Regarding peripheral biomarkers associated to neuropathy, some of those are related to chronic inflammatory state such as the inflammatory cytokine IL-6 [93], and to the innate immune response receptor TLR4 [55] associated more frequently to the severity of neuropathy in type 2 diabetes patients. In type 1 diabetes, the most promising biomarker related to neuropathy appearance and severity is adiponectin, the richest adipokine in human plasma mainly secreted from white adipose tissue. Changes in the concentration of adiponectin isoforms in blood have also demonstrated in type 2 diabetes [94]. These differences in peripheral biomarkers might contribute to the pathophysiological progression of various diabetic neuropathy types and symptoms and it clearly deserves further studies.

The increase in life expectancy worldwide in recent decades, particularly among women, has meant that people with diabetes live longer with the disease and therefore suffer from its complications, with the most prevalent being diabetic neuropathy [95,96]. As a result, it is important to study age and gender as risk factors involved in the development of diabetic neuropathy.

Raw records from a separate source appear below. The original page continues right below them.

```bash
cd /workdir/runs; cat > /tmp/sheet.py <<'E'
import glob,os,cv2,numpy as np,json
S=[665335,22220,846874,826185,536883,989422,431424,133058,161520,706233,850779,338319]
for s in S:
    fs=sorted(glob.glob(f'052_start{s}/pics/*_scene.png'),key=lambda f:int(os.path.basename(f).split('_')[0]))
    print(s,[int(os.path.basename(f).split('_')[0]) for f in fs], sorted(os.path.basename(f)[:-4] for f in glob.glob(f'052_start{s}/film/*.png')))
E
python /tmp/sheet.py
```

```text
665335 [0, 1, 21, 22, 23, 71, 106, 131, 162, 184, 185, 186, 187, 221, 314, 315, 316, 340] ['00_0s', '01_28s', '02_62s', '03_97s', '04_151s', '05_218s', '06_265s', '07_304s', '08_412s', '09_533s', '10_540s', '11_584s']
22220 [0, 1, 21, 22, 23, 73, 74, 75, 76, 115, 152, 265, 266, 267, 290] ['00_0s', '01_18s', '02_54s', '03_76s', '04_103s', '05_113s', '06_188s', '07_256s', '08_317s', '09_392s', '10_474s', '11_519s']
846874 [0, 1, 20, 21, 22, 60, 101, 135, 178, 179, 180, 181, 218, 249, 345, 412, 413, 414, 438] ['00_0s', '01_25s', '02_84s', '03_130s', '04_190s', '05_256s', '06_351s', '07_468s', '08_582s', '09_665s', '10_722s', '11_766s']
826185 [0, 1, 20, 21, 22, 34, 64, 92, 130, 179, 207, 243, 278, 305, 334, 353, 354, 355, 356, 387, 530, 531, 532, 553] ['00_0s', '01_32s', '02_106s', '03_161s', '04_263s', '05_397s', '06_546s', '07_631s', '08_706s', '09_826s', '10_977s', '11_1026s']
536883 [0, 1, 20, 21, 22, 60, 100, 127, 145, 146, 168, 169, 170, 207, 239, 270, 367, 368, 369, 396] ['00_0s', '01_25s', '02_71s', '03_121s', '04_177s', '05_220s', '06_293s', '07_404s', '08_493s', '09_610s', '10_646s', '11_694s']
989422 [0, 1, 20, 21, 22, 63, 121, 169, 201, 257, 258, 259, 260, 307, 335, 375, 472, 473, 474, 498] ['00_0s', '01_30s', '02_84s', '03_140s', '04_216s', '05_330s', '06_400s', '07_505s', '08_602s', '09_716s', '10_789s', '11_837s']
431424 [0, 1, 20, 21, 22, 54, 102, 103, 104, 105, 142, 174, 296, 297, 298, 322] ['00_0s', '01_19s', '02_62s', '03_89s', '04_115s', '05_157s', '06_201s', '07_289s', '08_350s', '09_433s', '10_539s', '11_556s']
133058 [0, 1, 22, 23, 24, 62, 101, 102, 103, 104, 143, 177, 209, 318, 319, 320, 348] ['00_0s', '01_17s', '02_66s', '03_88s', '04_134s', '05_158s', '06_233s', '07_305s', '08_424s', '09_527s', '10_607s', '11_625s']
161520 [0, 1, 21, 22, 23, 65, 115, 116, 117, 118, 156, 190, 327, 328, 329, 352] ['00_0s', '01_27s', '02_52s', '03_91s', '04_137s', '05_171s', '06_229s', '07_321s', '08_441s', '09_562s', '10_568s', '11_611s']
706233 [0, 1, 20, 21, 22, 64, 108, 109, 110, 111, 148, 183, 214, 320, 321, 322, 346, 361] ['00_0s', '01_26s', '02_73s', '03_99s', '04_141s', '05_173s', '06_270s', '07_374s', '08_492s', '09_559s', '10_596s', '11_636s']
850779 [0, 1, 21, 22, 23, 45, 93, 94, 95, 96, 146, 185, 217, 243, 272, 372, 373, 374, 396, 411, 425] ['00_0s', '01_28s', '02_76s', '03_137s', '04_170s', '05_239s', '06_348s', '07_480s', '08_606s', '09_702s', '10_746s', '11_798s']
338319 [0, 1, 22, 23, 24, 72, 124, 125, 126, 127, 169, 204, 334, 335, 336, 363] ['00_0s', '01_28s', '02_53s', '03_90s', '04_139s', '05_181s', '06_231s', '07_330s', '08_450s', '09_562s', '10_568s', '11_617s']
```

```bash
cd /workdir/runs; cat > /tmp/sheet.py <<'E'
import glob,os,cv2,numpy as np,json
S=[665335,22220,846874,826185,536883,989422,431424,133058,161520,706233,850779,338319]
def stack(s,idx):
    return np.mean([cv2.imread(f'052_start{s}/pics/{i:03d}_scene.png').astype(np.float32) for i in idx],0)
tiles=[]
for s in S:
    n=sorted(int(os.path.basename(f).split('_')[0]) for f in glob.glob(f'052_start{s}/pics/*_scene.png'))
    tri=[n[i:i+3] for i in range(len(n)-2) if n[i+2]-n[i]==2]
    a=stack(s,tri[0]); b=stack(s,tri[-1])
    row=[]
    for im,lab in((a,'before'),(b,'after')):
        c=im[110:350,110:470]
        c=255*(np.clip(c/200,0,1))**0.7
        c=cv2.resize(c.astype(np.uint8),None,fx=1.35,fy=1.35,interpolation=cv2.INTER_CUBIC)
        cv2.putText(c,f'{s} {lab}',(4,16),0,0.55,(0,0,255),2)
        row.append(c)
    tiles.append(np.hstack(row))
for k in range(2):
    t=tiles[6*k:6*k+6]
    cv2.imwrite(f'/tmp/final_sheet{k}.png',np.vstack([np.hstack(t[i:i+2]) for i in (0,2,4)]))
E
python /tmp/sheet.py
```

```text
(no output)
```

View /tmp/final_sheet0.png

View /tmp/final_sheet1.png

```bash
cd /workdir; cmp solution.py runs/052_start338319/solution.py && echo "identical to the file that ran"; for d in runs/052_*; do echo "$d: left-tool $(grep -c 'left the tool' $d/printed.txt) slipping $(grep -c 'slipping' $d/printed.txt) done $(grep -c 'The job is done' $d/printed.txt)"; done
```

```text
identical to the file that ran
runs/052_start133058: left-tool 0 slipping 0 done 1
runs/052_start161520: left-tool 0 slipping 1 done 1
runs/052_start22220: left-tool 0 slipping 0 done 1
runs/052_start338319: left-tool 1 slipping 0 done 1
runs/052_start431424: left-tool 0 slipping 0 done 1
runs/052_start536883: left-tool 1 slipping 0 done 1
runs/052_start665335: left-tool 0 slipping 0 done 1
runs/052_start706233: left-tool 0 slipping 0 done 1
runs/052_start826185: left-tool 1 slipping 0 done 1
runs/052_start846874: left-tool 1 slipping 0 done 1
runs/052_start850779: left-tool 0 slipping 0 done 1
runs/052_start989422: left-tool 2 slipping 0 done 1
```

However, only six articles in this study have examined these issues. In their study, Grisold et al. [97] recently pinpointed that age and gender are possible risk factors for the development of diabetic peripheral neuropathy in type 1 and type 2 diabetes, although their exact contribution is unknown. After reviewing the articles, age was observed to be a risk factor in the development of autonomic cardiac neuropathy and motor neuropathy, with the latter measured in parameters of motor nervous excitability, and in both cases this relationship was only found in type 2 diabetics [24,28]. However, a relationship was detected between CAN and the “advanced age” factor in both type 1 and type 2 diabetic patients [32]. These results suggest that older age, which is a more typical characteristic in studies of type 2 diabetics, is a risk factor for diabetic neuropathy. With regard to the influence that gender could have in this aspect, little research has been done and no relationship has been found.

Diabetic neuropathy is the most common complication of diabetes mellitus and the one that has the greatest impact on the life of the patient, with high rates of morbidity and mortality. Knowing how sensory, motor, and autonomic neuropathy affects each type of diabetes and their differences and similarities is essential for developing an adapted diagnostic and therapeutic plan in order to better address the disease and avoid irreversible damage.

This review has identified several aspects that require future research. One of the unknown factors identified is the different involvement of the nerve fibers responsible for each sensory function, and its possible relationship with its characteristic anatomy and physiology function or dysfunction in diabetes. Motor neuropathy and its peculiarities, typical of type 1 and type 2 diabetes, require a great deal of attention since it is the least investigated neuropathy domain investigated so far. As for autonomic neuropathy, it is important to clarify the mechanism of sympathetic and parasympathetic involvement in both types of diabetes, as well as the related disorders to alterations or autonomic nervous system. In this way, the characterization of the disease subtype will improve the diagnosis and treatment of neuropathy and it will consequently allow a more personalized and effective treatment besides glycemic index control.